If any commit lacks a signature, the workflow fails immediately, prompting contributors to sign their commits before the build proceeds.

Reusable Build Workflows with common.yml

Following successful signature verification, pr-build.yml delegates to .github/workflows/common.yml using a reusable workflow call. This pattern centralizes build logic across different event types. The call passes specific parameters:


# .github/workflows/pr-build.yml

jobs:
  build-and-test:
    uses: ./.github/workflows/common.yml
    with:
      release: false
      coverage: true

The common.yml workflow executes on self-hosted macOS runners ([self-hosted, macos, tahoe, ARM64]) and performs the following operations:

  1. Formatting Verification: Installs the Hawkeye tool via scripts/install-hawkeye.sh and runs make fmt to verify code style.
  2. Protocol Buffer Checks: Executes make protos to ensure generated code is synchronized with protobuf definitions.
  3. Binary Compilation: Builds the container binary and debug symbols using make container dsym.
  4. Documentation Generation: Creates API documentation via make docs and archives the _site directory.
  5. Test Execution: Runs the complete test suite including kernel installation and integration tests with make install-kernel test.

Coverage Collection and Artifact Management

When the coverage input parameter is set to true, the workflow generates detailed coverage reports. The common.yml workflow extracts line-coverage percentages using jq and stores the data in a pr-coverage/ directory. It then uploads both the raw data and HTML reports as artifacts.

After successful completion, the workflow archives multiple outputs:

  • api-docs: Generated documentation from the build process.
  • container-package: Compiled binaries and packages.
  • container-test-logs: Detailed logs from the test execution.

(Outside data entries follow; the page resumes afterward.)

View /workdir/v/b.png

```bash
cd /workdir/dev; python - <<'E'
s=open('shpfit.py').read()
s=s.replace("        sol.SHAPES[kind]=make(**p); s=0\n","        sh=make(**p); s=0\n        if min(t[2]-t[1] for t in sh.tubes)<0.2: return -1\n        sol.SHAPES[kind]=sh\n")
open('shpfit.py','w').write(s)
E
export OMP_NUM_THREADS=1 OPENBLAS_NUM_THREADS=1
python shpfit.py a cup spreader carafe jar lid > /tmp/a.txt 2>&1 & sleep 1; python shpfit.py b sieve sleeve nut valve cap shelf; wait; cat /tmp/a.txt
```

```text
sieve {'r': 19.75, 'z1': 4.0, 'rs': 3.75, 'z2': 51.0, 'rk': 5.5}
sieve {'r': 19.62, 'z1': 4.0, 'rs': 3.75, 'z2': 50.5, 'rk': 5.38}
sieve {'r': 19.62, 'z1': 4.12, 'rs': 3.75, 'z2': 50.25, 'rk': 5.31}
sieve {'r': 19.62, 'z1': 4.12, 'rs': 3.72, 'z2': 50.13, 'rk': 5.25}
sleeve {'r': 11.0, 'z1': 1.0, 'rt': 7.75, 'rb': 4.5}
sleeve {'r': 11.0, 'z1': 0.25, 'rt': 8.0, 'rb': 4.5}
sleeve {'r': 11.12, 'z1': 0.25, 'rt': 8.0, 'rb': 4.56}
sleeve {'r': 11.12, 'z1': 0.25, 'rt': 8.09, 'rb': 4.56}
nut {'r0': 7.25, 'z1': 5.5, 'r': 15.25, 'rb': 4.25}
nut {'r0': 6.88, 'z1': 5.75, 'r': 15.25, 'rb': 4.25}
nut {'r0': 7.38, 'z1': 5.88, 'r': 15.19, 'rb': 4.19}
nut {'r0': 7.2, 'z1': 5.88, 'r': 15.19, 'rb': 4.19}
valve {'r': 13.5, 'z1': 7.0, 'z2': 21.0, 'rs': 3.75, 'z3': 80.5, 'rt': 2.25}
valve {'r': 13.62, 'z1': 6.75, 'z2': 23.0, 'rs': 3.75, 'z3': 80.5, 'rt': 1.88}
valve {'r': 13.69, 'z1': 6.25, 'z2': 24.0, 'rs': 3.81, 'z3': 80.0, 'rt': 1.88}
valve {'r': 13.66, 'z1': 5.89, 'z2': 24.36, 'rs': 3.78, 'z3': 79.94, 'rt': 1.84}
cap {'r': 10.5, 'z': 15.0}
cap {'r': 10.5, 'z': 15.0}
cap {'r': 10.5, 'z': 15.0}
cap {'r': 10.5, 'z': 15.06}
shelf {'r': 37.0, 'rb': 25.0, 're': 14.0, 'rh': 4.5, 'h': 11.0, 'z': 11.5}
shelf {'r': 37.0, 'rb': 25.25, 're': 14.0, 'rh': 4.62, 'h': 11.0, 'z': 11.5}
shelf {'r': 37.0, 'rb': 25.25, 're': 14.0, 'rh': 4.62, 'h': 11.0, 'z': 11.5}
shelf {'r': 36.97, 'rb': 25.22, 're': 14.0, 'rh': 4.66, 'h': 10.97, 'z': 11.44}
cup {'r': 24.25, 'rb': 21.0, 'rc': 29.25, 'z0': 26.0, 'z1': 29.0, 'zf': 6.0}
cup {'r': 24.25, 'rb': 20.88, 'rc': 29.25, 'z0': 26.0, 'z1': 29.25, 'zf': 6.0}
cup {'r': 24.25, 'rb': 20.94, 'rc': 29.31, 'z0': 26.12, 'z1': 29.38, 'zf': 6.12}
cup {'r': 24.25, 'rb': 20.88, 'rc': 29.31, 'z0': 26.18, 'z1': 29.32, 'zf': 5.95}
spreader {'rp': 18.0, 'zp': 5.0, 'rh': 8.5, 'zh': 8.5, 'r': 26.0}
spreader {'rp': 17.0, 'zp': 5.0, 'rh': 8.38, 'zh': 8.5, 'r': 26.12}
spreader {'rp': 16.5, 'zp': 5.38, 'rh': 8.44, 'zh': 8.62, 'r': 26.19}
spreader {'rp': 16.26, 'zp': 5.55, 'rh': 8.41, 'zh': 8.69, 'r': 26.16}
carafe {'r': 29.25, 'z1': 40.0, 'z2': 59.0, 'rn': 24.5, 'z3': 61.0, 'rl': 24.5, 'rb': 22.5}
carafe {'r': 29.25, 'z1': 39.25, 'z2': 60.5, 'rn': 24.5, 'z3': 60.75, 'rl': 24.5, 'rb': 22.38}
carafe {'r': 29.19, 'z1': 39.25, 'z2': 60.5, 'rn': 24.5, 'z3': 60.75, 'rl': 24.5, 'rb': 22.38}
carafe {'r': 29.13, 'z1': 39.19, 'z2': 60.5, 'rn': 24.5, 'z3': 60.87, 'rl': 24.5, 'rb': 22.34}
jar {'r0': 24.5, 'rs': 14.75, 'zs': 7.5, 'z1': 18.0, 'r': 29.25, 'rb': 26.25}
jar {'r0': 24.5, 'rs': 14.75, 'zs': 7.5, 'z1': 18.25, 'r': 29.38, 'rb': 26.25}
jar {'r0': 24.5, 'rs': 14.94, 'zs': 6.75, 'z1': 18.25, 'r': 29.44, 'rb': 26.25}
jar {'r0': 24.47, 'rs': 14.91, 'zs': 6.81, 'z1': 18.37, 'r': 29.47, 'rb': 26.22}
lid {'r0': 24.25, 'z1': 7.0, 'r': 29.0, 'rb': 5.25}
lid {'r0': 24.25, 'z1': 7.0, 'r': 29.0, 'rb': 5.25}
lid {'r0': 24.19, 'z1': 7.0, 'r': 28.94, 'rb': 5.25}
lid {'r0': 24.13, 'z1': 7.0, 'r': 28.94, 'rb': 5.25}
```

A follow-up job named uploadPages subsequently publishes the documentation to GitHub Pages, making the generated API references available for review.

Summary

  • Apple's container repository handles pull requests through a three-stage pipeline: metadata capture, automated labeling, and comprehensive build testing.
  • .github/workflows/pr-label-analysis.yml captures PR numbers as artifacts to enable secure cross-workflow communication.
  • .github/workflows/pr-label-apply.yml downloads these artifacts and applies labels based on .github/labeler.yml configuration.
  • .github/workflows/pr-build.yml enforces GPG signature verification on all commits before triggering builds.
  • .github/workflows/common.yml performs formatting checks, compilation, documentation generation, and test execution with optional coverage collection.
  • Self-hosted macOS runners execute the actual build and test workloads, while Ubuntu runners handle metadata and verification tasks.

Frequently Asked Questions

What happens if a pull request contains unsigned commits?

The verify-signatures job in .github/workflows/pr-build.yml fails immediately. The workflow uses the GitHub CLI (gh api) to retrieve all commits for the pull request and validates that each contains a GPG signature. Contributors must amend their commits with signatures before the build can proceed.

How does the repository automatically categorize pull requests?

The repository uses a two-step labeling process. First, pr-label-analysis.yml captures the PR number and stores it as an artifact. Then, pr-label-apply.yml triggers automatically and uses the actions/labeler action to apply labels based on glob patterns defined in .github/labeler.yml, categorizing changes by modified file paths.

Where is the actual build and test logic defined?

The core build logic resides in .github/workflows/common.yml, which is a reusable workflow called by pr-build.yml. This workflow executes make fmt (formatting), make protos (protobuf verification), make container dsym docs (compilation), and make install-kernel test (testing) on self-hosted macOS runners.

What coverage metrics are collected during pull request builds?

When coverage: true is passed to common.yml, the workflow runs make coverage-new and extracts line-coverage percentages using jq. It stores these metrics in the pr-coverage/ directory and uploads both JSON data and HTML reports as artifacts for review alongside the pull request.